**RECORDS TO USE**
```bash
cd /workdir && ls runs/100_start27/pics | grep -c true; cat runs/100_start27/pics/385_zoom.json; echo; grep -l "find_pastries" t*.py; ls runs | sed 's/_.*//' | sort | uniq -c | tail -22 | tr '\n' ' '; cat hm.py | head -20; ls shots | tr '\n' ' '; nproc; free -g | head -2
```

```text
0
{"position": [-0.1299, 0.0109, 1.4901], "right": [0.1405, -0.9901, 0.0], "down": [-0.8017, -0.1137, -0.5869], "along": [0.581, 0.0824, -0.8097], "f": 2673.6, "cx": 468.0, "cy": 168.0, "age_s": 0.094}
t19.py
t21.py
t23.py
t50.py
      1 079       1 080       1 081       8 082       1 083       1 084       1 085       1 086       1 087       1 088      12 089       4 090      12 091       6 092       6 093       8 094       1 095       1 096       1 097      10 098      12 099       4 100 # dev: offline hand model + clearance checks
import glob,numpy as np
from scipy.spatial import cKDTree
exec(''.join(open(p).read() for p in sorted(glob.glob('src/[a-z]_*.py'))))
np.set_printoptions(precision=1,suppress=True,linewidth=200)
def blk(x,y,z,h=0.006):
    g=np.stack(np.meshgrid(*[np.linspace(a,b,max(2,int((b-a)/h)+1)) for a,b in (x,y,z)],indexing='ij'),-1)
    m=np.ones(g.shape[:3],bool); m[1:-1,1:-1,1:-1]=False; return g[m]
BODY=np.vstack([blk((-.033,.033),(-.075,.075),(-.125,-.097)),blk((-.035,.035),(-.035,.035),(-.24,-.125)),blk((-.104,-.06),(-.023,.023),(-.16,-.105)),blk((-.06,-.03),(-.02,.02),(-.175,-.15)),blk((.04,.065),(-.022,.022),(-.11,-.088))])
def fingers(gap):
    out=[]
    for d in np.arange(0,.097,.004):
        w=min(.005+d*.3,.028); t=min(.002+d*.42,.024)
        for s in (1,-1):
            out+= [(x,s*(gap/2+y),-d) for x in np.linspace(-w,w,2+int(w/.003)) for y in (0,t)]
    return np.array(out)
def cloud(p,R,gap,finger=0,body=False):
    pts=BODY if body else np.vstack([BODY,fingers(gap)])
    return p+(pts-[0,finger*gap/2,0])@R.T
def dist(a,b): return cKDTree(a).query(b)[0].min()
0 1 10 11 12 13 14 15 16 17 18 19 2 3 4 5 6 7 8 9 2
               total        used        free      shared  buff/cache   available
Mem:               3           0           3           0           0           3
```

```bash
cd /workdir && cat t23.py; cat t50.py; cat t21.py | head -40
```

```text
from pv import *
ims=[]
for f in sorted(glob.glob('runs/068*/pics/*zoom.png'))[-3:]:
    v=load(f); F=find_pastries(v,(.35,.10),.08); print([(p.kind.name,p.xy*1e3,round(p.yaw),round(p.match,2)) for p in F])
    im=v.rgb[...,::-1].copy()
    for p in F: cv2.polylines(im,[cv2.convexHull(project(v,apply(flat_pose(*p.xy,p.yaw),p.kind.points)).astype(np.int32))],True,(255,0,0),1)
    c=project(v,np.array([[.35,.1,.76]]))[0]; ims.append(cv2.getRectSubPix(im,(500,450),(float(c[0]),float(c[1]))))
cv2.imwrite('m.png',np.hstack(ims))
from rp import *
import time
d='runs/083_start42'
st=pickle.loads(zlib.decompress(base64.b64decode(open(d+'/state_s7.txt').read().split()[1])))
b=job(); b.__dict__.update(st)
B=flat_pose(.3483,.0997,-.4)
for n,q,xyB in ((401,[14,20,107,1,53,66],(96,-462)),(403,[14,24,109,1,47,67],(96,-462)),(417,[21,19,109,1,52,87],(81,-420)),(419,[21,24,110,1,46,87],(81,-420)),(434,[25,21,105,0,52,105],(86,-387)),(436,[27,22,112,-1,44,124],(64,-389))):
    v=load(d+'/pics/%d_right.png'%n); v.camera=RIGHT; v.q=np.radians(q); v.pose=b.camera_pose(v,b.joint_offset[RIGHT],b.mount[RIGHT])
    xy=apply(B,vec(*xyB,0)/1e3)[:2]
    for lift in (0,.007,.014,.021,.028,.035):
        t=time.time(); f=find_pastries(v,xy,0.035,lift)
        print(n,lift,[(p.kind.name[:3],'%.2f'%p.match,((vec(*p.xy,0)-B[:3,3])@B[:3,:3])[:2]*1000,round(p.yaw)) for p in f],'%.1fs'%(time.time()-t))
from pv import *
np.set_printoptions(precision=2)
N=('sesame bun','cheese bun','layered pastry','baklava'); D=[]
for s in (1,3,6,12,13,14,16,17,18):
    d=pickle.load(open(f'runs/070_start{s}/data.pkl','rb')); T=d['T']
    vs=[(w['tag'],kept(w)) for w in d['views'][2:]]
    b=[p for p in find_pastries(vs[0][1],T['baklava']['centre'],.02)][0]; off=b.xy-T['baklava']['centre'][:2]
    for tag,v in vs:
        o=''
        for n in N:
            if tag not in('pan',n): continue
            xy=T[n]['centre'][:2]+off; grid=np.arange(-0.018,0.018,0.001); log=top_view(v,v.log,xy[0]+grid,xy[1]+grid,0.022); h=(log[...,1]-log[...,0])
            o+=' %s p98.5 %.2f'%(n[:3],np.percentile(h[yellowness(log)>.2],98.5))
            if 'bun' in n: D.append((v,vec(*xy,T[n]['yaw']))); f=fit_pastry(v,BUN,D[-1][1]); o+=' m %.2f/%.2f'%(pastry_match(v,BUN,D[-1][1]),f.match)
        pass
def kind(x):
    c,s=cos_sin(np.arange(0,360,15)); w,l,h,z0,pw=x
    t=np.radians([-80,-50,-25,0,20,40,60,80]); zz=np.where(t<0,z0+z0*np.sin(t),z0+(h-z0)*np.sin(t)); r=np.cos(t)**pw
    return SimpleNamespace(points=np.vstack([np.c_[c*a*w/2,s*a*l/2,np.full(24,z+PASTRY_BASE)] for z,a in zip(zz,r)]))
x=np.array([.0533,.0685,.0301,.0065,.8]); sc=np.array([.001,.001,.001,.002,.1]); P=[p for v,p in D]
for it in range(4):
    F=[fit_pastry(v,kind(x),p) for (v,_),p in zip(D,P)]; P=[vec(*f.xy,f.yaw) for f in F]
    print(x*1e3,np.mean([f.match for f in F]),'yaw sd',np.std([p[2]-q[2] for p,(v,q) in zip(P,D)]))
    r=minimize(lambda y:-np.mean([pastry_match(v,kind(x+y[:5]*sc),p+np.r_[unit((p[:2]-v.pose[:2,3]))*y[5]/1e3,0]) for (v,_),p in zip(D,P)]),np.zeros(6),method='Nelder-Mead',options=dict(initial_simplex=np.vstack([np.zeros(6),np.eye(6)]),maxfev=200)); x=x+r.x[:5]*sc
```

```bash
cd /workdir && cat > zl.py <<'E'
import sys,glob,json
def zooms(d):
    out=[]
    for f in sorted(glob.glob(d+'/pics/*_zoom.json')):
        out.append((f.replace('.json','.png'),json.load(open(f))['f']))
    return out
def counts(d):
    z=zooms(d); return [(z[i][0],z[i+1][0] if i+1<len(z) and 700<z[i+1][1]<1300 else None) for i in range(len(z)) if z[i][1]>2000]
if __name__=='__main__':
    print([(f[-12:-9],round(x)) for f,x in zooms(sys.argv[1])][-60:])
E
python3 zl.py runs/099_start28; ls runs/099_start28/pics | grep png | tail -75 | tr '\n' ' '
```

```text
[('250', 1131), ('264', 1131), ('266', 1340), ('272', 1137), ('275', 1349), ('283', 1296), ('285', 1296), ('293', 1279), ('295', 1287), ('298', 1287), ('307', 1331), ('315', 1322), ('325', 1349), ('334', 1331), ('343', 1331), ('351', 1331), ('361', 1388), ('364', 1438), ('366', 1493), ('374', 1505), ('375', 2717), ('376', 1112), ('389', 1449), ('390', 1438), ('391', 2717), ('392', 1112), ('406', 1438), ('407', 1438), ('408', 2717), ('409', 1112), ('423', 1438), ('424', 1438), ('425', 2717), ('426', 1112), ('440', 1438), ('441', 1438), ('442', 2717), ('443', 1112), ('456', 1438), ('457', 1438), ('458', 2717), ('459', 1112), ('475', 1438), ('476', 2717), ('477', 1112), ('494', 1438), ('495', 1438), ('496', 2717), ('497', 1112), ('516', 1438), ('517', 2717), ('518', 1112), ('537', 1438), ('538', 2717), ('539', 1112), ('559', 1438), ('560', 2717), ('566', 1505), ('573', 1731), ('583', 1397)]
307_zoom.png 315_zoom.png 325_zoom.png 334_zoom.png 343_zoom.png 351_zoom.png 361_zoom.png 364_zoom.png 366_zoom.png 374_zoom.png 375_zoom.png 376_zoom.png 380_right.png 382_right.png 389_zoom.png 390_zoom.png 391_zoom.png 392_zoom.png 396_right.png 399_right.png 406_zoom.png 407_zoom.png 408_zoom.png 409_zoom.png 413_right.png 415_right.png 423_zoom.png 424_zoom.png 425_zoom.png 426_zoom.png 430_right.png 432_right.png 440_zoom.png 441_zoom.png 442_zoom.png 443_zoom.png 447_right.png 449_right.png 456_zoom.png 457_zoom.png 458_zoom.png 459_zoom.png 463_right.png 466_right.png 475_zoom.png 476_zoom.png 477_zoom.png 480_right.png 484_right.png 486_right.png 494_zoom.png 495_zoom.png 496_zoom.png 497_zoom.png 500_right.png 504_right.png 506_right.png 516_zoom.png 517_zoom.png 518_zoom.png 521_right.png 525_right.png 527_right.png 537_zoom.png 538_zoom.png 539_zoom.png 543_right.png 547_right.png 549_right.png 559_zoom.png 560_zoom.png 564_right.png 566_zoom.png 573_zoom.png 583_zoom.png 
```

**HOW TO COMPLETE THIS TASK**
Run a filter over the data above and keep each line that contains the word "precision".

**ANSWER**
np.set_printoptions(precision=1,suppress=True,linewidth=200)
np.set_printoptions(precision=2)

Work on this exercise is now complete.